Contrairement à ce qu'affirment ces deux propositions de loi, l'avortement ne peut être considéré comme un droit constitutionnel car il ne vise pas un bien en soi. Le seul et unique droit supérieur qui existe dans ce domaine est le droit « au respect de l'être humain dès le commencement de sa vie » (article 16 du Code civil, dit « d'ordre public », posé en préambule du chapitre consacré à l'avortement dans le Code de la santé publique). La suppression d'une vie humaine constitue obligatoirement un drame, pour l'enfant à naître dont la vie est supprimée, mais aussi pour la mère, sur laquelle de lourdes conséquences psychologiques pèseront inévitablement.
De tels projets auraient donc des conséquences terribles sur la protection de l'enfant à naître. Mais ce droit constitutionnel aurait aussi une valeur supra législative qui ne connaîtrait plus aucune limite légale, menaçant de ce fait directement la clause de conscience des médecins et ouvrant la porte à l'avortement à la demande, jusqu'au terme de la grossesse.
Je vous demande donc de vous opposer fermement à ces propositions idéologiques, inutiles et surtout très dangereuses pour la bonne santé de notre société.

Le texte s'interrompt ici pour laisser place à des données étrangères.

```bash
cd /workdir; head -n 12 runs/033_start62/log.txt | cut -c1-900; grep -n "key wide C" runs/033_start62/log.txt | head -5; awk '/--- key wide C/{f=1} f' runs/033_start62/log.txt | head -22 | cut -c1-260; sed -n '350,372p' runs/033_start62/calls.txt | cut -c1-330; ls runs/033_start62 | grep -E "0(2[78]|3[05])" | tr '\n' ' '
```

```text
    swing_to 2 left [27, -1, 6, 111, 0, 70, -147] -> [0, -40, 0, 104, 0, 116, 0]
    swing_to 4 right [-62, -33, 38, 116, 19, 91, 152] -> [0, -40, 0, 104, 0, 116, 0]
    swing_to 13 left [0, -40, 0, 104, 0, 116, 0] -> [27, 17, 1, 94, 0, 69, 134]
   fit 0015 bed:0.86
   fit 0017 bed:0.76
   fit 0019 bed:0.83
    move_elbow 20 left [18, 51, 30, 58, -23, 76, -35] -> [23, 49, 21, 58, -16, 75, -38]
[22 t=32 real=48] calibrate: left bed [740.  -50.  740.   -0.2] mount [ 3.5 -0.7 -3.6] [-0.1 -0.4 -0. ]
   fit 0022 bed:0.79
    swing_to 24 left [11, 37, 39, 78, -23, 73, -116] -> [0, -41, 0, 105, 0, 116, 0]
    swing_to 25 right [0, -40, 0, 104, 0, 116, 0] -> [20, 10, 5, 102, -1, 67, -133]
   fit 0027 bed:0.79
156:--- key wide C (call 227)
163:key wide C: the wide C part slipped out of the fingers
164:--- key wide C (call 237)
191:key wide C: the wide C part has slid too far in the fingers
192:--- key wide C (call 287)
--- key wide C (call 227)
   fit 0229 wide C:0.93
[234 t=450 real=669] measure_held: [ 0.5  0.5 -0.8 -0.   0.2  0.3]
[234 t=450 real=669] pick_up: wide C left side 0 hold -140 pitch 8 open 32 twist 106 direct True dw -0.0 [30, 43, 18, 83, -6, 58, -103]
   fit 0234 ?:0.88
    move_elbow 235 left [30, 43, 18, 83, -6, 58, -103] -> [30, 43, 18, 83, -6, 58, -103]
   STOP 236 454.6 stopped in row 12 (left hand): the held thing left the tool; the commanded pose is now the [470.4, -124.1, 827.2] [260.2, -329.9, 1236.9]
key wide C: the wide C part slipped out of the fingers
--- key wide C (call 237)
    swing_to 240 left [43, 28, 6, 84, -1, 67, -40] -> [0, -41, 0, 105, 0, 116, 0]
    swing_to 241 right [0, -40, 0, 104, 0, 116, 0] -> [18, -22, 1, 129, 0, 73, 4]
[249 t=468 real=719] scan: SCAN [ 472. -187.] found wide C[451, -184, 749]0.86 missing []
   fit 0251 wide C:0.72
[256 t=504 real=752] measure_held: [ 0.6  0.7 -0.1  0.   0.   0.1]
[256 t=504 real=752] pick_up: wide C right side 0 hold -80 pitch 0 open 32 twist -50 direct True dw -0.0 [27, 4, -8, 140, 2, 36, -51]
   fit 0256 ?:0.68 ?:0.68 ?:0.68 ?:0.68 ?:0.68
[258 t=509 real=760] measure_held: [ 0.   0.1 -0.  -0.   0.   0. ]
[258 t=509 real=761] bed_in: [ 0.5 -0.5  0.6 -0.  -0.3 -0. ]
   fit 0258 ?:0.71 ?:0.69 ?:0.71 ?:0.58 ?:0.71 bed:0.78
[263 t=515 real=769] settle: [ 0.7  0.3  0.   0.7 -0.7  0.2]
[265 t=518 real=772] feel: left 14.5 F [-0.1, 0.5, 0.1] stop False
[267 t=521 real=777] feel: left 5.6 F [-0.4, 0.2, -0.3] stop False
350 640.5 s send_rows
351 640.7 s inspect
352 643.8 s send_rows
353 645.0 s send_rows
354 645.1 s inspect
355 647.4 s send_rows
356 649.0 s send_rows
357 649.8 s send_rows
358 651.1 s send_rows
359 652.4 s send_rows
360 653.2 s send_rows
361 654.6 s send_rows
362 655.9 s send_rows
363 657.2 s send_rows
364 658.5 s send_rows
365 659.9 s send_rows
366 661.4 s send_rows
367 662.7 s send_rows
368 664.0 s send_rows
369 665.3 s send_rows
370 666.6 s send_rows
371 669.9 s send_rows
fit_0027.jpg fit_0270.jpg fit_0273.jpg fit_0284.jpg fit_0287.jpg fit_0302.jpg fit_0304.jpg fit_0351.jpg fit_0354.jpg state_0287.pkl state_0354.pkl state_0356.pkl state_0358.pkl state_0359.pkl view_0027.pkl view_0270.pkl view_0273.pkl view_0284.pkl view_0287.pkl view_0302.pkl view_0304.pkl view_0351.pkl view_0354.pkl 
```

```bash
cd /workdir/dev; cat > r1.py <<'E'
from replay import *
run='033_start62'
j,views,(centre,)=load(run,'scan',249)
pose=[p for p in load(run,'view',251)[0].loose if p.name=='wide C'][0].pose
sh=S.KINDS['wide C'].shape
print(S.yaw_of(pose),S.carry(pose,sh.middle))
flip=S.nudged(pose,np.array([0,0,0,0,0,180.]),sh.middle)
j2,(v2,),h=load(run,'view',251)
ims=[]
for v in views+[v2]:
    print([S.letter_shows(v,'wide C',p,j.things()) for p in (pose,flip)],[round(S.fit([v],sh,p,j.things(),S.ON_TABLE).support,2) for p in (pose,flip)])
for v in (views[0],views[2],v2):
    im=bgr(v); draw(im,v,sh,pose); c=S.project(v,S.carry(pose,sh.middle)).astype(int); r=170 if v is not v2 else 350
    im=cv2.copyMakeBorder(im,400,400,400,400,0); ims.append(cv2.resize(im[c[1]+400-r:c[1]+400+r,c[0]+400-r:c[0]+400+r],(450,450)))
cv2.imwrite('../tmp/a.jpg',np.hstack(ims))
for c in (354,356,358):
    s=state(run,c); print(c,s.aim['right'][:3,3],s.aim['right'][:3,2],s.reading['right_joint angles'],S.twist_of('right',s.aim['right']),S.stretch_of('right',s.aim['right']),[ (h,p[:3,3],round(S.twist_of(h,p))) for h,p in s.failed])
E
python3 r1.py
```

Ce dont notre pays a besoin, c'est au contraire le déploiement d'une réelle politique familiale de prévention, afin de réduire l'échec de l'avortement et permettre l'accueil de la vie :
éducation sexuelle non fondée sur le plaisir mais sur la responsabilité,
aide matérielle et financière en cas de grossesse imprévue,
création de maisons d'accueil maternel,
développement des modes de garde,
aides au logement pour les familles nombreuses,
réel revenu pour les mères au foyer, afin de pouvoir choisir librement,
développement de la carte Famille nombreuse,
revalorisation de l'accueil sous le secret, dévalorisé alors qu'il fait à l'enfant le don de la vie,
développement de l'adoption.
Les solutions sont nombreuses afin que l'avortement n'appraisse pas comme l'unique issue envisageable en cas de grossesse imprévue. Elles ne coûtent pas forcément plus cher que l'argent dépensé dans le cadre de l'avortement, mais permettent surtout de sortir de cette culture de mort, tout en répondant de façon heureuse au défi du renouvellement des générations. Nous vous sollicitons vivement pour contribuer à cette politique de vie plutôt qu'à une politique mortifère !
Dans l'attente de votre réponse, je vous prie de croire, Monsieur le Député, en l'expression de mes sentiments respectueux.